Esta facultad permite a los administradores alinear la contabilidad de la sociedad con el nuevo marco legal, evitando reflejar una causa de disolución que la propia norma permite neutralizar temporalmente.
Límites de la moratoria
El deber de diligencia y la distinción clave con la insolvencia
Es fundamental comprender que esta moratoria es una suspensión de efectos, no una exención del deber general de diligencia que incumbe a todo administrador.
Uno de los principales riesgos reside en confundir el desequilibrio patrimonial con la insolvencia.
- Desequilibrio Patrimonial (supuesto cubierto por la moratoria): se produce cuando las pérdidas contables reducen el patrimonio neto por debajo del umbral legal. Es una situación de balance que no implica necesariamente una falta de liquidez.
- Insolvencia (supuesto NO cubierto por la moratoria): ocurre cuando la sociedad no puede cumplir regularmente con sus obligaciones de pago exigibles (proveedores, salarios, tributos). En este escenario, la obligación de solicitar la declaración de concurso de acreedores en el plazo de dos meses desde que se conoce o se debió conocer la insolvencia, sigue plenamente vigente.
Por tanto, es importante resaltar que la moratoria no protege frente a la responsabilidad por la solicitud tardía del concurso.
Hoja de ruta para administradores durante la vigencia de la moratoria
Este período debe ser gestionado de forma proactiva y diligente. Recomendamos seguir el siguiente plan de actuación:
1. Evaluación rigurosa de la situación financiera
Realizar un diagnóstico preciso que distinga claramente entre el desequilibrio patrimonial (problema contable) y una posible crisis de liquidez (insolvencia). La responsabilidad del administrador depende de esta correcta calificación.

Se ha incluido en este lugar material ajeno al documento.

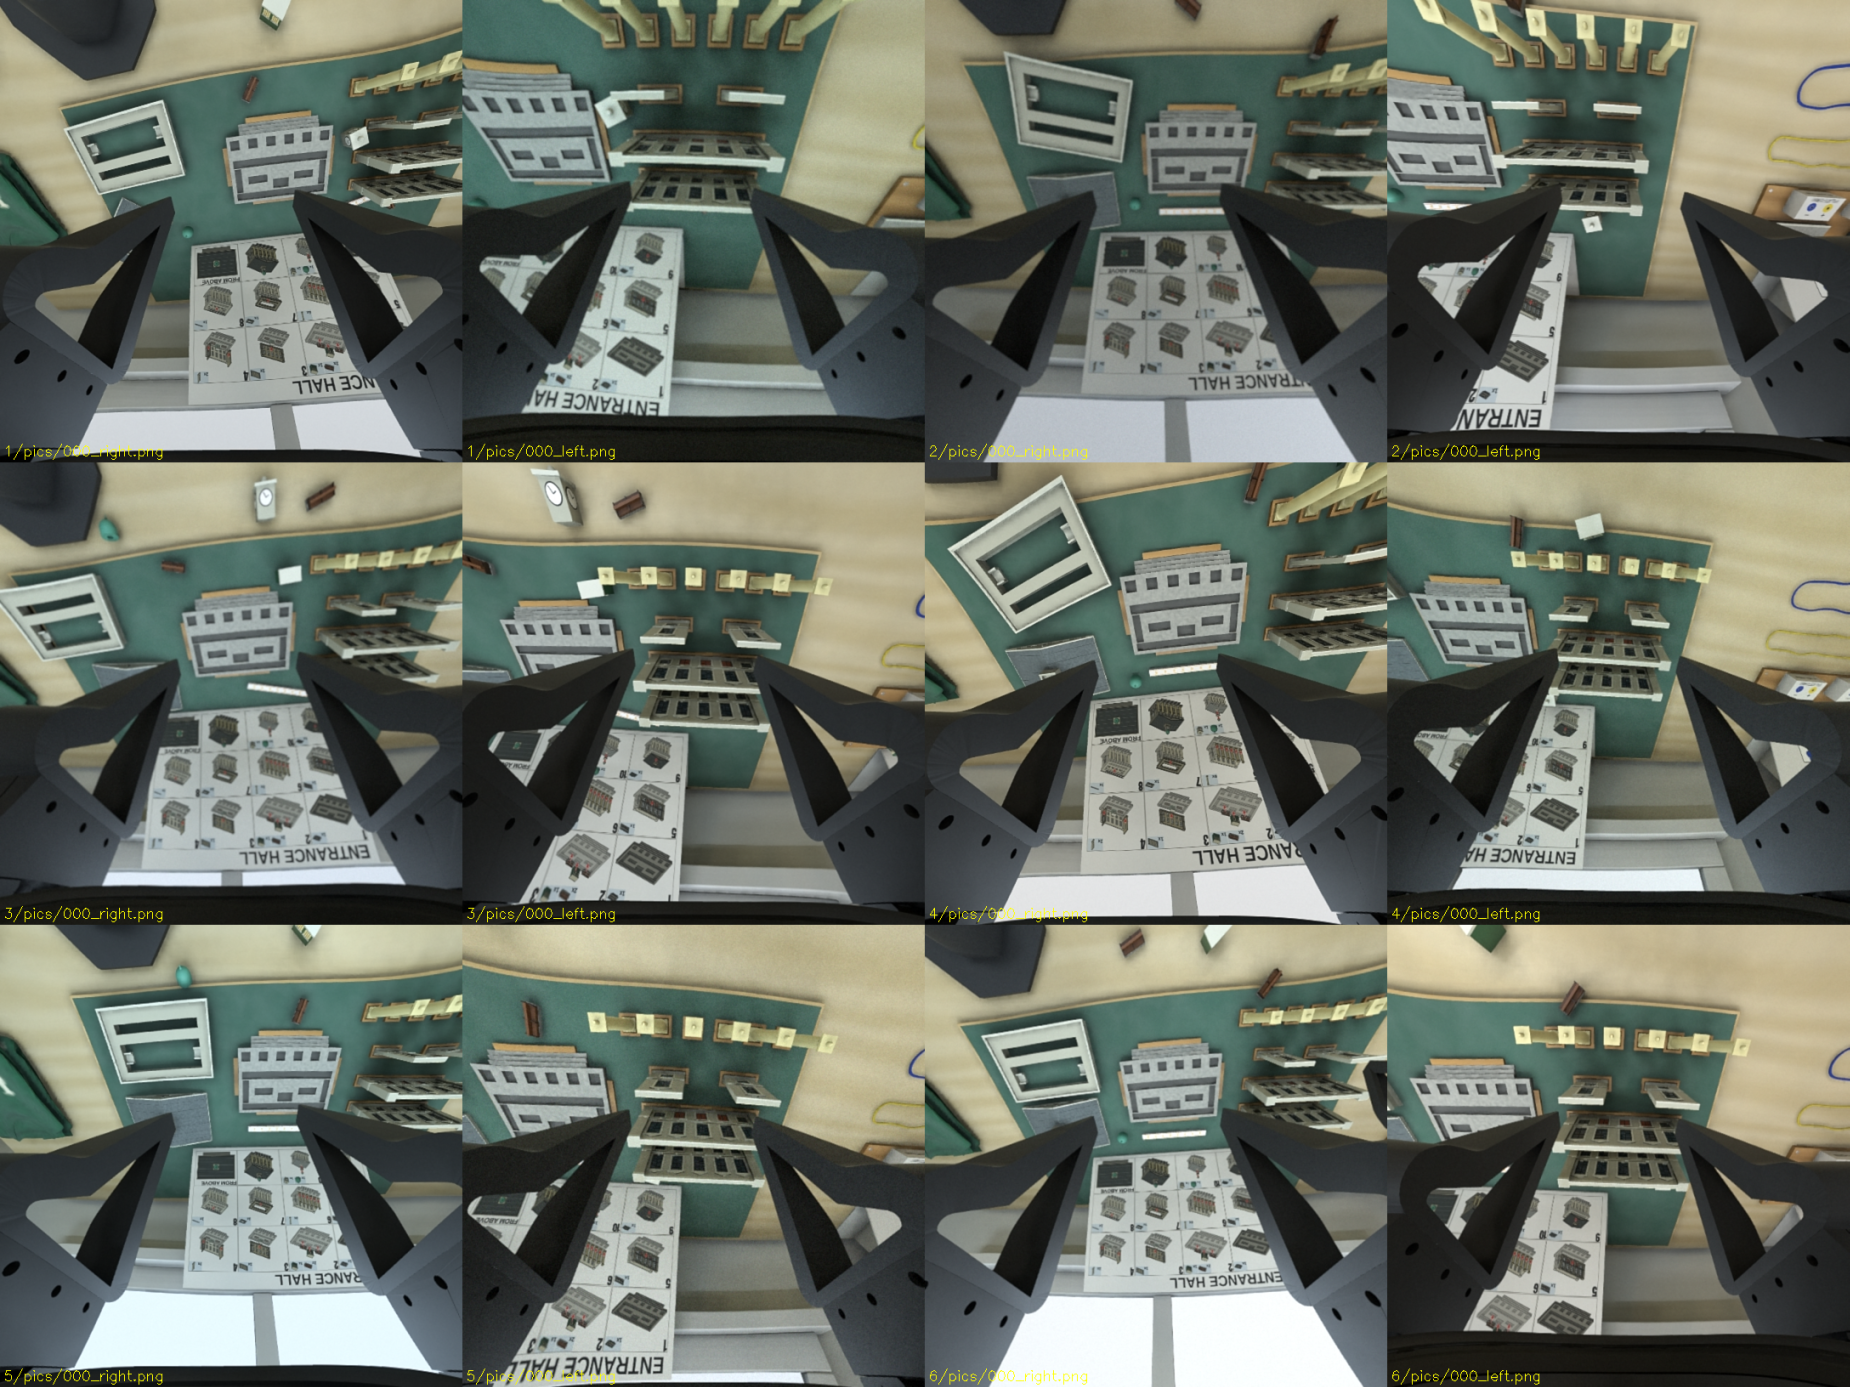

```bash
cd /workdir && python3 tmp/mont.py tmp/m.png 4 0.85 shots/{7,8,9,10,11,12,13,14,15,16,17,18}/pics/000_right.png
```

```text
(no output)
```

2. Elaboración de un plan de reequilibrio patrimonial
Utilizar el tiempo concedido para diseñar e implementar un plan de viabilidad con medidas concretas: reestructuración de deuda, búsqueda de nueva financiación, operaciones de ampliación de capital, etc. .
3. Documentación y formalización de las decisiones
Todas las actuaciones, análisis y decisiones del órgano de administración deben quedar debidamente documentadas en actas e informes. Esta documentación será la principal prueba para acreditar la actuación diligente del administrador.
4. Cumplimiento de las obligaciones de transparencia
La memoria de las cuentas anuales debe reflejar con claridad la existencia del desequilibrio patrimonial y la aplicación de la moratoria, en cumplimiento del principio de imagen fiel.
Una oportunidad estratégica para sociedades viables
La moratoria societaria es una medida diseñada para proteger la continuidad de empresas que, a pesar de ser operativamente viables, han visto su patrimonio afectado por la coyuntura económica. Es una oportunidad para actuar con rigor y visión estratégica.
Si su sociedad se encuentra en esta situación, un análisis jurídico y financiero adecuado es fundamental para aprovechar esta ventana temporal y garantizar la seguridad jurídica de sus decisiones como administrador.